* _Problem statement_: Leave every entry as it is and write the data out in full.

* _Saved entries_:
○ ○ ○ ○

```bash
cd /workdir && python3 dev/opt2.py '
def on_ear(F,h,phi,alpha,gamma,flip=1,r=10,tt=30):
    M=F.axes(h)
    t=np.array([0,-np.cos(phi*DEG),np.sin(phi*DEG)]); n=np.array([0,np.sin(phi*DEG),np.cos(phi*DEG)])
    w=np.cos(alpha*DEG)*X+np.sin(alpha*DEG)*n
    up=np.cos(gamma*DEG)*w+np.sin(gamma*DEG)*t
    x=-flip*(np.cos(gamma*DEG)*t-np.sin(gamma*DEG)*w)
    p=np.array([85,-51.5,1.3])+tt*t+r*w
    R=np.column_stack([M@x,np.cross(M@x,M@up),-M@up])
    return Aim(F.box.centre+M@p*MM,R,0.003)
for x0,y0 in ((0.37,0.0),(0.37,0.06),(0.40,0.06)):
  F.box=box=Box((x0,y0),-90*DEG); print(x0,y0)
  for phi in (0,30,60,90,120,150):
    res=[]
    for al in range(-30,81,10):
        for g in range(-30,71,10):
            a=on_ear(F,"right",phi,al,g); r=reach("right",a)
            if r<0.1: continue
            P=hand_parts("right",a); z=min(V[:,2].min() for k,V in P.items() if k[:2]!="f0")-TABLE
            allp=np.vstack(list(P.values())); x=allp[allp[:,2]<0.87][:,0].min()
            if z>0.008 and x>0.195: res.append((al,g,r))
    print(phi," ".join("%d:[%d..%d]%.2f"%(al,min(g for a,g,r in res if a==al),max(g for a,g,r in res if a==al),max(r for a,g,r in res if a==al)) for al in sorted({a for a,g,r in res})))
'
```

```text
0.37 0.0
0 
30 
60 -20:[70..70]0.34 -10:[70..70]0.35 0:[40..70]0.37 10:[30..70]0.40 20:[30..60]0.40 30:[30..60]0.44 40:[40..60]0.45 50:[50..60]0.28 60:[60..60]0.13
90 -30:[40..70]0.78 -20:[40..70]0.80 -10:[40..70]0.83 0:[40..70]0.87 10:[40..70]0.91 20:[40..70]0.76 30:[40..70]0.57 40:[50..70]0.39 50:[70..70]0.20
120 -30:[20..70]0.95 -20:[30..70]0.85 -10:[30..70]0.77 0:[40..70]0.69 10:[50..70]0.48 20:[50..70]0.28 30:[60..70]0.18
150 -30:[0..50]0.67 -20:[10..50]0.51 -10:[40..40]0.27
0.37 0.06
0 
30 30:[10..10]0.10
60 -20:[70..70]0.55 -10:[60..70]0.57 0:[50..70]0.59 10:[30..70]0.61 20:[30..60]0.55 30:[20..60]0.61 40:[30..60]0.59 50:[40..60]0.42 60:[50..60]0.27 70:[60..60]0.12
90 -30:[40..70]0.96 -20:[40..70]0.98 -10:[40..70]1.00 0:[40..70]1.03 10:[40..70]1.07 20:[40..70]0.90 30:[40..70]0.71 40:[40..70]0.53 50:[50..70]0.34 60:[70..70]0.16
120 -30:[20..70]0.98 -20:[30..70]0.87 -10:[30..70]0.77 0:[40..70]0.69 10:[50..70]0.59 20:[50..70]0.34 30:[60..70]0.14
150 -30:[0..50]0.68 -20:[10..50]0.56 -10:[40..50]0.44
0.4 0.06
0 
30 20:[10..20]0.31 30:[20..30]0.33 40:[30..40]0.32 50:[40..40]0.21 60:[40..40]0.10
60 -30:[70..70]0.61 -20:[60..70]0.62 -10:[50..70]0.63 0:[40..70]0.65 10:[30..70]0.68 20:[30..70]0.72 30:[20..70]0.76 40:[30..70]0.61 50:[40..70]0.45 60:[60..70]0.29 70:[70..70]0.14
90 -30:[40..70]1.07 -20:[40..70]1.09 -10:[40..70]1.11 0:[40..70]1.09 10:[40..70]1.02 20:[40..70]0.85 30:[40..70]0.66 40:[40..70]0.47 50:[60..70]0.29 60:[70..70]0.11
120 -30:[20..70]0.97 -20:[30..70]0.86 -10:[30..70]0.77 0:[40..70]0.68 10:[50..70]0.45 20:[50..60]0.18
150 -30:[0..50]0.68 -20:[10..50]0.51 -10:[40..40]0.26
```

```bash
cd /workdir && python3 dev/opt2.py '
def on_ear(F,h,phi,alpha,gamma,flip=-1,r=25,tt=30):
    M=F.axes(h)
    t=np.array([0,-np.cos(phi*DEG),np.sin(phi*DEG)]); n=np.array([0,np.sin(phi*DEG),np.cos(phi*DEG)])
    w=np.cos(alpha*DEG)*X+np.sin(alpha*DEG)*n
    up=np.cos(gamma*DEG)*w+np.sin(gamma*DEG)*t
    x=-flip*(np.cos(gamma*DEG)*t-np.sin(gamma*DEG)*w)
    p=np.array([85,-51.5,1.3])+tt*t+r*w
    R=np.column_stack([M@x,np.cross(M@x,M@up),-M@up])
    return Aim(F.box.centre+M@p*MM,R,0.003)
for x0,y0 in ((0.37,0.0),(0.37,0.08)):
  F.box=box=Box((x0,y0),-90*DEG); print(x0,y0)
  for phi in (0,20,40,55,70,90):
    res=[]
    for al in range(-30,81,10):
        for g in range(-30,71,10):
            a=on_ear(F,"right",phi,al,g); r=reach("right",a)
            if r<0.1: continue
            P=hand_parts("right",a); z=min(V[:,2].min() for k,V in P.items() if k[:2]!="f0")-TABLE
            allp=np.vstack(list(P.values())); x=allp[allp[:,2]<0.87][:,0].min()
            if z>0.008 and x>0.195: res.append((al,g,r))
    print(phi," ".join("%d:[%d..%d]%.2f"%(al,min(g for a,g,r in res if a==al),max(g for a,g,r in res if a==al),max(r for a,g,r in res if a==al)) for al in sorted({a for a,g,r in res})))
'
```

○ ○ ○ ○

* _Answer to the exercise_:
```bash
cd /workdir && python3 dev/opt2.py '
def on_ear(F,h,phi,alpha,gamma,flip=1,r=10,tt=30):
    M=F.axes(h)
    t=np.array([0,-np.cos(phi*DEG),np.sin(phi*DEG)]); n=np.array([0,np.sin(phi*DEG),np.cos(phi*DEG)])
    w=np.cos(alpha*DEG)*X+np.sin(alpha*DEG)*n
    up=np.cos(gamma*DEG)*w+np.sin(gamma*DEG)*t
    x=-flip*(np.cos(gamma*DEG)*t-np.sin(gamma*DEG)*w)
    p=np.array([85,-51.5,1.3])+tt*t+r*w
    R=np.column_stack([M@x,np.cross(M@x,M@up),-M@up])
    return Aim(F.box.centre+M@p*MM,R,0.003)
for x0,y0 in ((0.37,0.0),(0.37,0.06),(0.40,0.06)):
  F.box=box=Box((x0,y0),-90*DEG); print(x0,y0)
  for phi in (0,30,60,90,120,150):
    res=[]
    for al in range(-30,81,10):
        for g in range(-30,71,10):
            a=on_ear(F,"right",phi,al,g); r=reach("right",a)
            if r<0.1: continue
            P=hand_parts("right",a); z=min(V[:,2].min() for k,V in P.items() if k[:2]!="f0")-TABLE
            allp=np.vstack(list(P.values())); x=allp[allp[:,2]<0.87][:,0].min()
            if z>0.008 and x>0.195: res.append((al,g,r))
    print(phi," ".join("%d:[%d..%d]%.2f"%(al,min(g for a,g,r in res if a==al),max(g for a,g,r in res if a==al),max(r for a,g,r in res if a==al)) for al in sorted({a for a,g,r in res})))
'
```

```text
0.37 0.0
0 
30 
60 -20:[70..70]0.34 -10:[70..70]0.35 0:[40..70]0.37 10:[30..70]0.40 20:[30..60]0.40 30:[30..60]0.44 40:[40..60]0.45 50:[50..60]0.28 60:[60..60]0.13
90 -30:[40..70]0.78 -20:[40..70]0.80 -10:[40..70]0.83 0:[40..70]0.87 10:[40..70]0.91 20:[40..70]0.76 30:[40..70]0.57 40:[50..70]0.39 50:[70..70]0.20
120 -30:[20..70]0.95 -20:[30..70]0.85 -10:[30..70]0.77 0:[40..70]0.69 10:[50..70]0.48 20:[50..70]0.28 30:[60..70]0.18
150 -30:[0..50]0.67 -20:[10..50]0.51 -10:[40..40]0.27
0.37 0.06
0 
30 30:[10..10]0.10
60 -20:[70..70]0.55 -10:[60..70]0.57 0:[50..70]0.59 10:[30..70]0.61 20:[30..60]0.55 30:[20..60]0.61 40:[30..60]0.59 50:[40..60]0.42 60:[50..60]0.27 70:[60..60]0.12
90 -30:[40..70]0.96 -20:[40..70]0.98 -10:[40..70]1.00 0:[40..70]1.03 10:[40..70]1.07 20:[40..70]0.90 30:[40..70]0.71 40:[40..70]0.53 50:[50..70]0.34 60:[70..70]0.16
120 -30:[20..70]0.98 -20:[30..70]0.87 -10:[30..70]0.77 0:[40..70]0.69 10:[50..70]0.59 20:[50..70]0.34 30:[60..70]0.14
150 -30:[0..50]0.68 -20:[10..50]0.56 -10:[40..50]0.44
0.4 0.06
0 
30 20:[10..20]0.31 30:[20..30]0.33 40:[30..40]0.32 50:[40..40]0.21 60:[40..40]0.10
60 -30:[70..70]0.61 -20:[60..70]0.62 -10:[50..70]0.63 0:[40..70]0.65 10:[30..70]0.68 20:[30..70]0.72 30:[20..70]0.76 40:[30..70]0.61 50:[40..70]0.45 60:[60..70]0.29 70:[70..70]0.14
90 -30:[40..70]1.07 -20:[40..70]1.09 -10:[40..70]1.11 0:[40..70]1.09 10:[40..70]1.02 20:[40..70]0.85 30:[40..70]0.66 40:[40..70]0.47 50:[60..70]0.29 60:[70..70]0.11
120 -30:[20..70]0.97 -20:[30..70]0.86 -10:[30..70]0.77 0:[40..70]0.68 10:[50..70]0.45 20:[50..60]0.18
150 -30:[0..50]0.68 -20:[10..50]0.51 -10:[40..40]0.26
```

```bash
cd /workdir && python3 dev/opt2.py '
def on_ear(F,h,phi,alpha,gamma,flip=-1,r=25,tt=30):
    M=F.axes(h)
    t=np.array([0,-np.cos(phi*DEG),np.sin(phi*DEG)]); n=np.array([0,np.sin(phi*DEG),np.cos(phi*DEG)])
    w=np.cos(alpha*DEG)*X+np.sin(alpha*DEG)*n
    up=np.cos(gamma*DEG)*w+np.sin(gamma*DEG)*t
    x=-flip*(np.cos(gamma*DEG)*t-np.sin(gamma*DEG)*w)
    p=np.array([85,-51.5,1.3])+tt*t+r*w
    R=np.column_stack([M@x,np.cross(M@x,M@up),-M@up])
    return Aim(F.box.centre+M@p*MM,R,0.003)
for x0,y0 in ((0.37,0.0),(0.37,0.08)):
  F.box=box=Box((x0,y0),-90*DEG); print(x0,y0)
  for phi in (0,20,40,55,70,90):
    res=[]
    for al in range(-30,81,10):
        for g in range(-30,71,10):
            a=on_ear(F,"right",phi,al,g); r=reach("right",a)
            if r<0.1: continue
            P=hand_parts("right",a); z=min(V[:,2].min() for k,V in P.items() if k[:2]!="f0")-TABLE
            allp=np.vstack(list(P.values())); x=allp[allp[:,2]<0.87][:,0].min()
            if z>0.008 and x>0.195: res.append((al,g,r))
    print(phi," ".join("%d:[%d..%d]%.2f"%(al,min(g for a,g,r in res if a==al),max(g for a,g,r in res if a==al),max(r for a,g,r in res if a==al)) for al in sorted({a for a,g,r in res})))
'
```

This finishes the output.